Daisy Jones and the Six est une série qui m'embête. Je veux lui mettre un 5/10. Je veux aussi la mettre dans mes coups de cœur.

Compte tenu de l’amour que je porte à la musique de ces année-là, il m’était impossible d’être insensible à son charme : avec son ambition, son esthétique léchée, les efforts mis dans la musique et les représentations lives (par les acteurs mais aussi et surtout toute l’équipe créative musicale derrière) pour être le plus fidèle possible à un son type Fleetwood Mac, ses deux personnages principaux attachants et sa narration documentaire, Daisy Jones and the Six a réussi à me prendre par la main, et je me suis laissée porter par l’histoire qu’elle raconte avec plaisir.

Le plus gros point positif pour moi est Riley Keough que j’ai trouvé émouvante et juste, dotée d'une voix puissante (voire même électrisante pendant certains lives) et d'un grand charisme. J’ai apprécié la relation entre elle et Billy, notamment les moments d’écritures et de studios dans les premiers épisodes (je pense que c’est ce qui m’a paru le plus naturel et le moins « construit » dans la série). J'écoute encore certaines tracks de Daisy Jones and the Six et je hurle en choeur avec Daisy : I KNOW KNOW I KNOW I'LL TAKE YOU THERE I KNOW I KNOW I KNOW (aussi bien qu'elle). Je pense encore avec nostalgie à l'accent anglais de Suki Waterhouse et au gentil et paternel Teddy Price. Je me rappellerai à jamais des pommettes tranchantes de Sam Claflin et jalouserai pour toujours la garde-robe so flower-child de Daisy.

Mais la série manque à me convaincre complètement.

Je soupçonne Prime Vidéo d’être derrière ce que je lui reproche le plus. Son plus gros défaut, caractéristique du géant qui la produit, c’est que tout est lisse, tout est propre, rien ne dépasse.

L’esthétique et les cadrages parfaits et très professionnels empêchent de se projeter dans le monde des années 70, rempli certes d’une liberté, d’une créativité explosive et de paillettes mais aussi et surtout rempli de crasse, d'abus de drogues, de sexisme, de dérives sexuelles, de rage, de tristesse et et d'aliénation...

C'est difficile d'être convaincu par le traitement de l'addiction, grand thème durant toute la série et élément qui rapproche dans une passion destructive Daisy et Billy, qui ne semble exister que dans les paroles des personnages dans la quasi-totalité de la série. Difficile de croire à la « galère » du début pour the Six, qui arrivent à Los Angeles dans une baraque ressemblant à celle de Dakota Johnson et qui portent des vêtements tous droits volés du festival Coachella.
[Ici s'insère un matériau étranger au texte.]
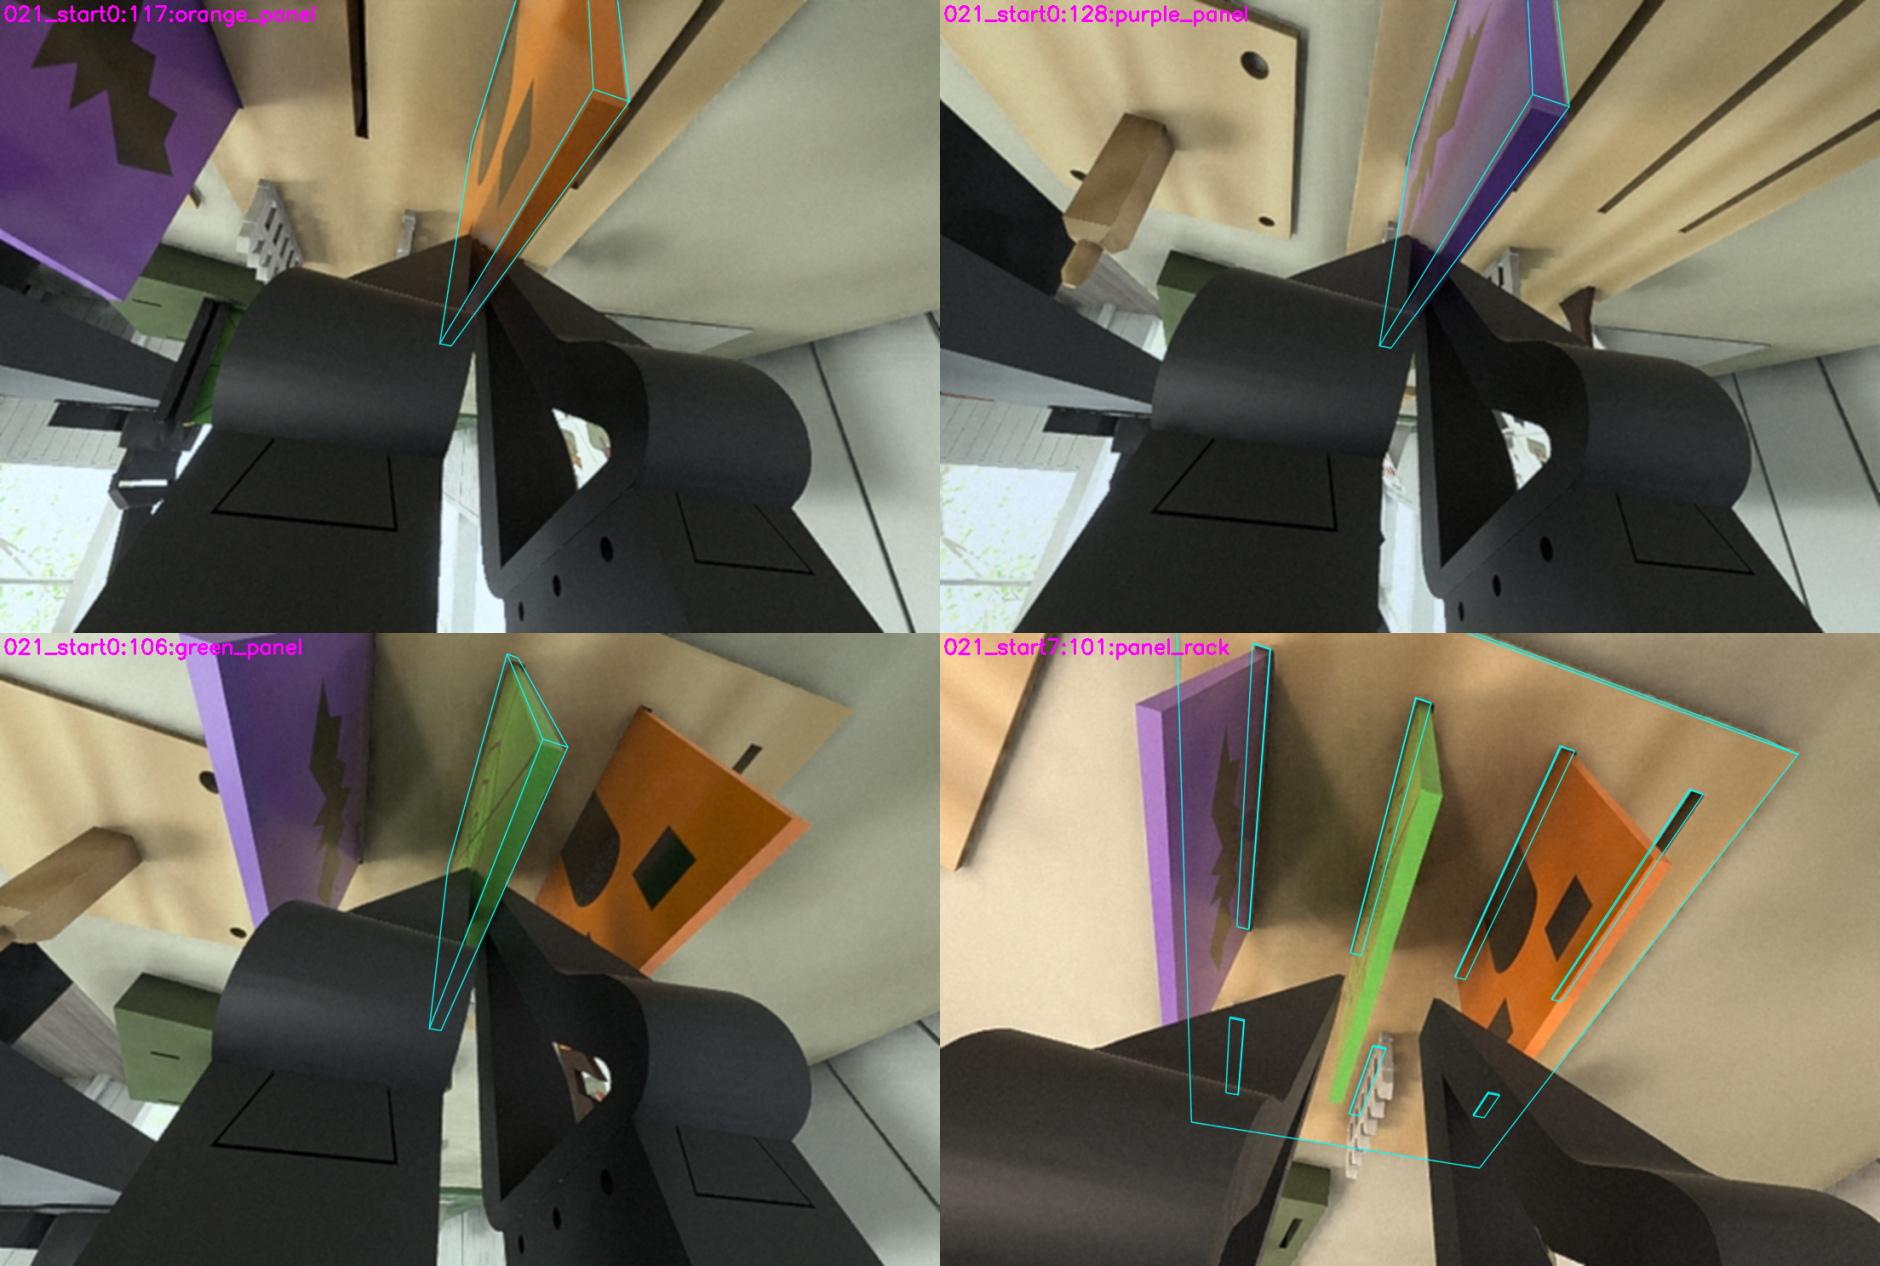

Difficile d'adhérer au féminisme anachronique, portayé sans réalisme par personnages féminins (on dirait des Lagertha très édulcorées version Woodstock) aux réactions clichées piochées sur twitter, face à un patriarcat très gentillement sous-entendu et bien loin de la violente réalité de l'époque. Difficile de se projeter dans la vie supposément rock'n'roll que ces beaux gens sont censés mener alors qu'ils sont maquillés et coiffés à la perfection à chaque seconde, que les cernes et les pores sont invisibles, qu’on ne voit de leurs soirées dépravées que des gens qui discutent à l’arrière d’un van de tournée, que l’énergie qu’ils mettent sur scène semblent plus drivée par un bon 10h de sommeil qu’une tonne de coke dans le nez et que la voix de Sam Claflin ressemble à celle de Justin Bieber.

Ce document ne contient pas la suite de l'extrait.